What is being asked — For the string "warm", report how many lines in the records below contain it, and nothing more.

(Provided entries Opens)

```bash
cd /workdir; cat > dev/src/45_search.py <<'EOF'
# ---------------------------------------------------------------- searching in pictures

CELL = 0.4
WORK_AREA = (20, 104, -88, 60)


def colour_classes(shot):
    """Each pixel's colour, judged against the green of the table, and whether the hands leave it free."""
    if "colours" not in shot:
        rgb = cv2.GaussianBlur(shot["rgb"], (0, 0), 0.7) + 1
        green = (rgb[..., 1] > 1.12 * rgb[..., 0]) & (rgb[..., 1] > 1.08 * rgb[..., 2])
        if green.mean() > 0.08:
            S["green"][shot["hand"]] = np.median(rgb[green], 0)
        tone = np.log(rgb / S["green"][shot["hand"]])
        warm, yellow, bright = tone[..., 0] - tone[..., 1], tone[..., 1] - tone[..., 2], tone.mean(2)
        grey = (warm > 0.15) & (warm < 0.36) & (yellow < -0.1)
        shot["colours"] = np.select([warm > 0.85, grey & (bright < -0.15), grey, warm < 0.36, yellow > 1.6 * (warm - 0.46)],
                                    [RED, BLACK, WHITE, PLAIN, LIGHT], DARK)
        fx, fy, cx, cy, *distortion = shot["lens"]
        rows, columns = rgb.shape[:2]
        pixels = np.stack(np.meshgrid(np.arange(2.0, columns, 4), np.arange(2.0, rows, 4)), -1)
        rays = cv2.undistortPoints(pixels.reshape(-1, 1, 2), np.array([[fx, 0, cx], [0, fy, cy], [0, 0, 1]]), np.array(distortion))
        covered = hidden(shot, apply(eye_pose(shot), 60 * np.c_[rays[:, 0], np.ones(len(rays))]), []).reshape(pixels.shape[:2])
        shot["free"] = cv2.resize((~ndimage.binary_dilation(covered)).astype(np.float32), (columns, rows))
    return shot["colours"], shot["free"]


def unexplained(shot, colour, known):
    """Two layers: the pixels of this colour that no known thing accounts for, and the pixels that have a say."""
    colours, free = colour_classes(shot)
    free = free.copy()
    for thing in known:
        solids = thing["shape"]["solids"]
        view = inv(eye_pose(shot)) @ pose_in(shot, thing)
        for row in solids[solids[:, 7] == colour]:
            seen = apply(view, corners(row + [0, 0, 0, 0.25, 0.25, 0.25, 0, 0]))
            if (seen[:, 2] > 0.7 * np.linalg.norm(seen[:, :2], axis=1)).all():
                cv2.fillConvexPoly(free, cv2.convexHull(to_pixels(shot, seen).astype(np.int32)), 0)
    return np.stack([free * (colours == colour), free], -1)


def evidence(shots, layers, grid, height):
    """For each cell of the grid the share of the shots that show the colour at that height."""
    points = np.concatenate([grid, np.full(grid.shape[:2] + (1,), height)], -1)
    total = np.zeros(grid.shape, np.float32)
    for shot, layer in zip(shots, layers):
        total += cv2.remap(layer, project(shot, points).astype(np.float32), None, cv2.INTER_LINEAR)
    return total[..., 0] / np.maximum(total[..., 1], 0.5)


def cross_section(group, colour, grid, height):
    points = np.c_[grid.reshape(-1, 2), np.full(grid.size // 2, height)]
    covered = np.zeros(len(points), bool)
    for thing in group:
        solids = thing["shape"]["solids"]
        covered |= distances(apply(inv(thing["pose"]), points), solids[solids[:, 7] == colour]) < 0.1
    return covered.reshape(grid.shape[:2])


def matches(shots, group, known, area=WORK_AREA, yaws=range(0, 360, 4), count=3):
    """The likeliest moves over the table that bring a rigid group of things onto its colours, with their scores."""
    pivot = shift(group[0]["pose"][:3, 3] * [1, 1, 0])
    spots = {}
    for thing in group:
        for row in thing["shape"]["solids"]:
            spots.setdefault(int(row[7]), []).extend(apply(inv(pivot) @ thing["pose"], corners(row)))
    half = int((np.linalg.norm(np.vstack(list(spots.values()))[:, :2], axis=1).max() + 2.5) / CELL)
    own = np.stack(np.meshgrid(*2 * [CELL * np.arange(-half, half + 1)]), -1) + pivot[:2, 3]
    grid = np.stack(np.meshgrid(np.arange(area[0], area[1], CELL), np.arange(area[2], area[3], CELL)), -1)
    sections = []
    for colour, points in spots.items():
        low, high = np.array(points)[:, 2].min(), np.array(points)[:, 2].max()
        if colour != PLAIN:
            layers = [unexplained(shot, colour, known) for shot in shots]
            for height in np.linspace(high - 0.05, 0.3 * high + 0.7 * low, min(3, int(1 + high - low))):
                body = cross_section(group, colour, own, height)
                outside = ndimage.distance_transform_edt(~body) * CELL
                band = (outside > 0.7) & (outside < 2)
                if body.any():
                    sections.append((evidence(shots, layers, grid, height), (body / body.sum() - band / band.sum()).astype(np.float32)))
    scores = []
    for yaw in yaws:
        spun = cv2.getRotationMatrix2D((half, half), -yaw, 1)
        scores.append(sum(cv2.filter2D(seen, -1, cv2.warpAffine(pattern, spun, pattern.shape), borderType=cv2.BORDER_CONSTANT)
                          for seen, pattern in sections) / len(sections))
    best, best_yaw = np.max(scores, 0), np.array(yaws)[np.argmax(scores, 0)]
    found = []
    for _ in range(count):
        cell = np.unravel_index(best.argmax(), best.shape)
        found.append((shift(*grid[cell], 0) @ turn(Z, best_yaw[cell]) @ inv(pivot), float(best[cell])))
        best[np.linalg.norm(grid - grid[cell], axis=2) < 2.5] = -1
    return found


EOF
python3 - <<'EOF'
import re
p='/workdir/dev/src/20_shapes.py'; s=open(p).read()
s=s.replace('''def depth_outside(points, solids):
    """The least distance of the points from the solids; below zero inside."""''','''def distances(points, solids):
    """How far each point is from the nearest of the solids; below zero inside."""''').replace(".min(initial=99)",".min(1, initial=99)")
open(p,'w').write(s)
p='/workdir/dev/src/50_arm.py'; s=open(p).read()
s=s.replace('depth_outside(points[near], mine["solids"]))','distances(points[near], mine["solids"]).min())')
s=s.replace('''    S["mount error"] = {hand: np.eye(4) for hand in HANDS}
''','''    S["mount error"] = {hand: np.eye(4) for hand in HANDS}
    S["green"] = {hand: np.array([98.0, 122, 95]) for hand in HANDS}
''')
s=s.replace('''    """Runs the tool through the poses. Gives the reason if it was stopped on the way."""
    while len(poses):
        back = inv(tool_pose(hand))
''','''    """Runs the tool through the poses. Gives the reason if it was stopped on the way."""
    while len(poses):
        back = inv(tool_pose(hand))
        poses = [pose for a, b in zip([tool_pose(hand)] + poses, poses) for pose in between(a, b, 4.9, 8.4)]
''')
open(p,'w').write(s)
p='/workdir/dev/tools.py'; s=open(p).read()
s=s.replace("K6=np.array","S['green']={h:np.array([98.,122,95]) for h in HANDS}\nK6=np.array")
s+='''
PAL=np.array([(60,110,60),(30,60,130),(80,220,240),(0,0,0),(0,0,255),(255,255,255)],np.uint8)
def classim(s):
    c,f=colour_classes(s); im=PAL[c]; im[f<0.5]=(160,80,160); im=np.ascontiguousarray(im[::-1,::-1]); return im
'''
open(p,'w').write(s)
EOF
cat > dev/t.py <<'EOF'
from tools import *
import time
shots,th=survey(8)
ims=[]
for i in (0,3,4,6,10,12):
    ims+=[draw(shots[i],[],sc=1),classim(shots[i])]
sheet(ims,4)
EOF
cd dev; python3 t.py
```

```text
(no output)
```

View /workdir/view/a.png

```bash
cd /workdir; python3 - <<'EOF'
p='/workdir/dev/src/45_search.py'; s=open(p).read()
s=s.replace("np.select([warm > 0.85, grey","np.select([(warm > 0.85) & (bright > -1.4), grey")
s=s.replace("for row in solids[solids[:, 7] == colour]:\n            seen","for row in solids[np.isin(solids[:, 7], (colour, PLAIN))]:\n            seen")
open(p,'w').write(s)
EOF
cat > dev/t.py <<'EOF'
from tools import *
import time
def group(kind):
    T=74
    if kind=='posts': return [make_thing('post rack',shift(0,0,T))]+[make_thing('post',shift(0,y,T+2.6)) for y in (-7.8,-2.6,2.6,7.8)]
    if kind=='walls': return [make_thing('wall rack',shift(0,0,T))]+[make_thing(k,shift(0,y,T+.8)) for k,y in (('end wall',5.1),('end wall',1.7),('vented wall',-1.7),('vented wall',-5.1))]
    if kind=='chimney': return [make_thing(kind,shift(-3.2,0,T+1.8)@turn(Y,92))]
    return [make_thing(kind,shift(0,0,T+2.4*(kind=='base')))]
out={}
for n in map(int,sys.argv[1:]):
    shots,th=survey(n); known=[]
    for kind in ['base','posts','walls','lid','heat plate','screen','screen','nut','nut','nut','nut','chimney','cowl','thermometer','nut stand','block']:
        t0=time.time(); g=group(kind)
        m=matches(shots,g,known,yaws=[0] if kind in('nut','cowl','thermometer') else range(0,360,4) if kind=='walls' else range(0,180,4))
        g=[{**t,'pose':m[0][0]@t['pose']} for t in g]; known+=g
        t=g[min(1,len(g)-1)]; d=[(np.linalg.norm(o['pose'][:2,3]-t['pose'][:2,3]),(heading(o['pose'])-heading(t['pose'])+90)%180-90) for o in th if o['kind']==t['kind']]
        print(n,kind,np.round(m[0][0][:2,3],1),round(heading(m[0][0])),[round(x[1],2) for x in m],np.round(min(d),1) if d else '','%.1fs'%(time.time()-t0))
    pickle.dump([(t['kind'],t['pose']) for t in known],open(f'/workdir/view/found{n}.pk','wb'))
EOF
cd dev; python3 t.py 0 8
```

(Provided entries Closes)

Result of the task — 4